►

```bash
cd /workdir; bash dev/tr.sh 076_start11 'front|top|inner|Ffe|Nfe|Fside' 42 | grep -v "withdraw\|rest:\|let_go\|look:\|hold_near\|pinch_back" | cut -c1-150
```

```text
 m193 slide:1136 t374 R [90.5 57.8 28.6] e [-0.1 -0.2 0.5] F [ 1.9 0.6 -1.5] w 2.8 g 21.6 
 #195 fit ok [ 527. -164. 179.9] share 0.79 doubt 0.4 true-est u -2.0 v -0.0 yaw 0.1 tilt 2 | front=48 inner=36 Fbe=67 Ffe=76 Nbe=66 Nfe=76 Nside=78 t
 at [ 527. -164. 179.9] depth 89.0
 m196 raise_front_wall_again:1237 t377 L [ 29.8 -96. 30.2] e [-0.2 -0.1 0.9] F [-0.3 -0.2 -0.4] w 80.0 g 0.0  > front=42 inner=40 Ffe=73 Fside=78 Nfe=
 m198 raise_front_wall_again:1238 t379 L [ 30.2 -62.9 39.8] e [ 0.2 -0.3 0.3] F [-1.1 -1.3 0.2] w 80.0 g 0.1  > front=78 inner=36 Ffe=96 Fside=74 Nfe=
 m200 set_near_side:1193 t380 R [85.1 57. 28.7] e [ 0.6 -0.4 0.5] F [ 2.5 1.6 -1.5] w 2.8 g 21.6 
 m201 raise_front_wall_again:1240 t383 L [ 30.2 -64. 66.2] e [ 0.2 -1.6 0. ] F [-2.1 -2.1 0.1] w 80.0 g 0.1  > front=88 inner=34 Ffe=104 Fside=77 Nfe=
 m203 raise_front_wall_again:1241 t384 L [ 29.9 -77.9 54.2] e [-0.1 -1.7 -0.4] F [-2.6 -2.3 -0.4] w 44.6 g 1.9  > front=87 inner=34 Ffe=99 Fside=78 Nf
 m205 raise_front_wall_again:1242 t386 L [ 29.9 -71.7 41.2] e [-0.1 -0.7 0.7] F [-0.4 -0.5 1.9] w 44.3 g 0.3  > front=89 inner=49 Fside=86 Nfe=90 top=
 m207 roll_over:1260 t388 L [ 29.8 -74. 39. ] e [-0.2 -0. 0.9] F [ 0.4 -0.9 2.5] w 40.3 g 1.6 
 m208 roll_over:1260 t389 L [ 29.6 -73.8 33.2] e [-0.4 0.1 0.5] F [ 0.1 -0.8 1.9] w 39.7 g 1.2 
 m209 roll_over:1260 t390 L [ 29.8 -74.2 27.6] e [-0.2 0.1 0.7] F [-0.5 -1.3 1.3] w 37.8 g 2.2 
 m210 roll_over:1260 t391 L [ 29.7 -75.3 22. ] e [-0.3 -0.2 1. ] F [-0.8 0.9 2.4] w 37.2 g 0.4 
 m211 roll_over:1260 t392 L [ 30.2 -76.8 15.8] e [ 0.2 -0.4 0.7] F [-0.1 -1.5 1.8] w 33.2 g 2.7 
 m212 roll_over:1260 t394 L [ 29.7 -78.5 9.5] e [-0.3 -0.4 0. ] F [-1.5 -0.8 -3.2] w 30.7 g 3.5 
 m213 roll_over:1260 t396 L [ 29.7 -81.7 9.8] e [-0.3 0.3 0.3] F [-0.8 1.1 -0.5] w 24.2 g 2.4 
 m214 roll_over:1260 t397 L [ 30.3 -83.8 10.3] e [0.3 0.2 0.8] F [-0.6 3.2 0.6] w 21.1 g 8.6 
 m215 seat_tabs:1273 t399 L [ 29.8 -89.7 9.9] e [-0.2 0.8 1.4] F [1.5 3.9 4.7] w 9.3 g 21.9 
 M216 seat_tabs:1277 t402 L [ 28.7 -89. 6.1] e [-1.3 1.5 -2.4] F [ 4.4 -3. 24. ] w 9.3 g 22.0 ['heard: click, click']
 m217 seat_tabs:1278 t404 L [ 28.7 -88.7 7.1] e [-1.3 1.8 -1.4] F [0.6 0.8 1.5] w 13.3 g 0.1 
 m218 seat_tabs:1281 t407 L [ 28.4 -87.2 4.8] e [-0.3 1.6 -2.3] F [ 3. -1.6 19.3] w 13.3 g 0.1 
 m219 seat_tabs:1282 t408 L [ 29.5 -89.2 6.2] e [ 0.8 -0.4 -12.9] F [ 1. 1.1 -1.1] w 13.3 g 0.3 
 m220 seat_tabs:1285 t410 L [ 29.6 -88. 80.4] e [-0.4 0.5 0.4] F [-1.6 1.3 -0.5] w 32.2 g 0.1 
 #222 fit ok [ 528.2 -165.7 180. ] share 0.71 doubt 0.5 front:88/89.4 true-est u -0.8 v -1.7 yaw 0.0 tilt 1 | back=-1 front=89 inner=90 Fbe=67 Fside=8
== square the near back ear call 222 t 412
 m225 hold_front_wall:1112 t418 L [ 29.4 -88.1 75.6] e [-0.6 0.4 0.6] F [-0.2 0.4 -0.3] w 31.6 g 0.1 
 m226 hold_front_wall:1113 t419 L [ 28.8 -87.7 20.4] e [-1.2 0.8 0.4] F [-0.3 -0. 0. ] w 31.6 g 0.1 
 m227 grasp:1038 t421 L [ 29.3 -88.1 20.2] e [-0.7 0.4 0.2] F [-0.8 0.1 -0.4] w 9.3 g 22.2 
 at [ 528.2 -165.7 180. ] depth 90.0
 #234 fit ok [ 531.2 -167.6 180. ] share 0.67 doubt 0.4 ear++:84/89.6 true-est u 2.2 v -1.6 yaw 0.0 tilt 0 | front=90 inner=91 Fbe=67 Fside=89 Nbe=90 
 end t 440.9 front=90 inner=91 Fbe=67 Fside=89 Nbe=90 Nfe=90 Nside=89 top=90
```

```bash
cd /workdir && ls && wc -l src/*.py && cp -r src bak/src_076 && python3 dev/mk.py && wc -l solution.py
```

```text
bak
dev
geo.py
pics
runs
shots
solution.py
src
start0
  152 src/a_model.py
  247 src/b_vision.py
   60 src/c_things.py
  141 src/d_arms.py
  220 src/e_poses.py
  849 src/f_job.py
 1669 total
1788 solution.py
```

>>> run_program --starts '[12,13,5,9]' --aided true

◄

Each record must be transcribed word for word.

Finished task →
```bash
cd /workdir; bash dev/tr.sh 076_start11 'front|top|inner|Ffe|Nfe|Fside' 42 | grep -v "withdraw\|rest:\|let_go\|look:\|hold_near\|pinch_back" | cut -c1-150
```

```text
 m193 slide:1136 t374 R [90.5 57.8 28.6] e [-0.1 -0.2 0.5] F [ 1.9 0.6 -1.5] w 2.8 g 21.6 
 #195 fit ok [ 527. -164. 179.9] share 0.79 doubt 0.4 true-est u -2.0 v -0.0 yaw 0.1 tilt 2 | front=48 inner=36 Fbe=67 Ffe=76 Nbe=66 Nfe=76 Nside=78 t
 at [ 527. -164. 179.9] depth 89.0
 m196 raise_front_wall_again:1237 t377 L [ 29.8 -96. 30.2] e [-0.2 -0.1 0.9] F [-0.3 -0.2 -0.4] w 80.0 g 0.0  > front=42 inner=40 Ffe=73 Fside=78 Nfe=
 m198 raise_front_wall_again:1238 t379 L [ 30.2 -62.9 39.8] e [ 0.2 -0.3 0.3] F [-1.1 -1.3 0.2] w 80.0 g 0.1  > front=78 inner=36 Ffe=96 Fside=74 Nfe=
 m200 set_near_side:1193 t380 R [85.1 57. 28.7] e [ 0.6 -0.4 0.5] F [ 2.5 1.6 -1.5] w 2.8 g 21.6 
 m201 raise_front_wall_again:1240 t383 L [ 30.2 -64. 66.2] e [ 0.2 -1.6 0. ] F [-2.1 -2.1 0.1] w 80.0 g 0.1  > front=88 inner=34 Ffe=104 Fside=77 Nfe=
 m203 raise_front_wall_again:1241 t384 L [ 29.9 -77.9 54.2] e [-0.1 -1.7 -0.4] F [-2.6 -2.3 -0.4] w 44.6 g 1.9  > front=87 inner=34 Ffe=99 Fside=78 Nf
 m205 raise_front_wall_again:1242 t386 L [ 29.9 -71.7 41.2] e [-0.1 -0.7 0.7] F [-0.4 -0.5 1.9] w 44.3 g 0.3  > front=89 inner=49 Fside=86 Nfe=90 top=
 m207 roll_over:1260 t388 L [ 29.8 -74. 39. ] e [-0.2 -0. 0.9] F [ 0.4 -0.9 2.5] w 40.3 g 1.6 
 m208 roll_over:1260 t389 L [ 29.6 -73.8 33.2] e [-0.4 0.1 0.5] F [ 0.1 -0.8 1.9] w 39.7 g 1.2 
 m209 roll_over:1260 t390 L [ 29.8 -74.2 27.6] e [-0.2 0.1 0.7] F [-0.5 -1.3 1.3] w 37.8 g 2.2 
 m210 roll_over:1260 t391 L [ 29.7 -75.3 22. ] e [-0.3 -0.2 1. ] F [-0.8 0.9 2.4] w 37.2 g 0.4 
 m211 roll_over:1260 t392 L [ 30.2 -76.8 15.8] e [ 0.2 -0.4 0.7] F [-0.1 -1.5 1.8] w 33.2 g 2.7 
 m212 roll_over:1260 t394 L [ 29.7 -78.5 9.5] e [-0.3 -0.4 0. ] F [-1.5 -0.8 -3.2] w 30.7 g 3.5 
 m213 roll_over:1260 t396 L [ 29.7 -81.7 9.8] e [-0.3 0.3 0.3] F [-0.8 1.1 -0.5] w 24.2 g 2.4 
 m214 roll_over:1260 t397 L [ 30.3 -83.8 10.3] e [0.3 0.2 0.8] F [-0.6 3.2 0.6] w 21.1 g 8.6 
 m215 seat_tabs:1273 t399 L [ 29.8 -89.7 9.9] e [-0.2 0.8 1.4] F [1.5 3.9 4.7] w 9.3 g 21.9 
 M216 seat_tabs:1277 t402 L [ 28.7 -89. 6.1] e [-1.3 1.5 -2.4] F [ 4.4 -3. 24. ] w 9.3 g 22.0 ['heard: click, click']
 m217 seat_tabs:1278 t404 L [ 28.7 -88.7 7.1] e [-1.3 1.8 -1.4] F [0.6 0.8 1.5] w 13.3 g 0.1 
 m218 seat_tabs:1281 t407 L [ 28.4 -87.2 4.8] e [-0.3 1.6 -2.3] F [ 3. -1.6 19.3] w 13.3 g 0.1 
 m219 seat_tabs:1282 t408 L [ 29.5 -89.2 6.2] e [ 0.8 -0.4 -12.9] F [ 1. 1.1 -1.1] w 13.3 g 0.3 
 m220 seat_tabs:1285 t410 L [ 29.6 -88. 80.4] e [-0.4 0.5 0.4] F [-1.6 1.3 -0.5] w 32.2 g 0.1 
 #222 fit ok [ 528.2 -165.7 180. ] share 0.71 doubt 0.5 front:88/89.4 true-est u -0.8 v -1.7 yaw 0.0 tilt 1 | back=-1 front=89 inner=90 Fbe=67 Fside=8
== square the near back ear call 222 t 412
 m225 hold_front_wall:1112 t418 L [ 29.4 -88.1 75.6] e [-0.6 0.4 0.6] F [-0.2 0.4 -0.3] w 31.6 g 0.1 
 m226 hold_front_wall:1113 t419 L [ 28.8 -87.7 20.4] e [-1.2 0.8 0.4] F [-0.3 -0. 0. ] w 31.6 g 0.1 
 m227 grasp:1038 t421 L [ 29.3 -88.1 20.2] e [-0.7 0.4 0.2] F [-0.8 0.1 -0.4] w 9.3 g 22.2 
 at [ 528.2 -165.7 180. ] depth 90.0
 #234 fit ok [ 531.2 -167.6 180. ] share 0.67 doubt 0.4 ear++:84/89.6 true-est u 2.2 v -1.6 yaw 0.0 tilt 0 | front=90 inner=91 Fbe=67 Fside=89 Nbe=90 
 end t 440.9 front=90 inner=91 Fbe=67 Fside=89 Nbe=90 Nfe=90 Nside=89 top=90
```

```bash
cd /workdir && ls && wc -l src/*.py && cp -r src bak/src_076 && python3 dev/mk.py && wc -l solution.py
```

```text
bak
dev
geo.py
pics
runs
shots
solution.py
src
start0
  152 src/a_model.py
  247 src/b_vision.py
   60 src/c_things.py
  141 src/d_arms.py
  220 src/e_poses.py
  849 src/f_job.py
 1669 total
1788 solution.py
```

>>> run_program --starts '[12,13,5,9]' --aided true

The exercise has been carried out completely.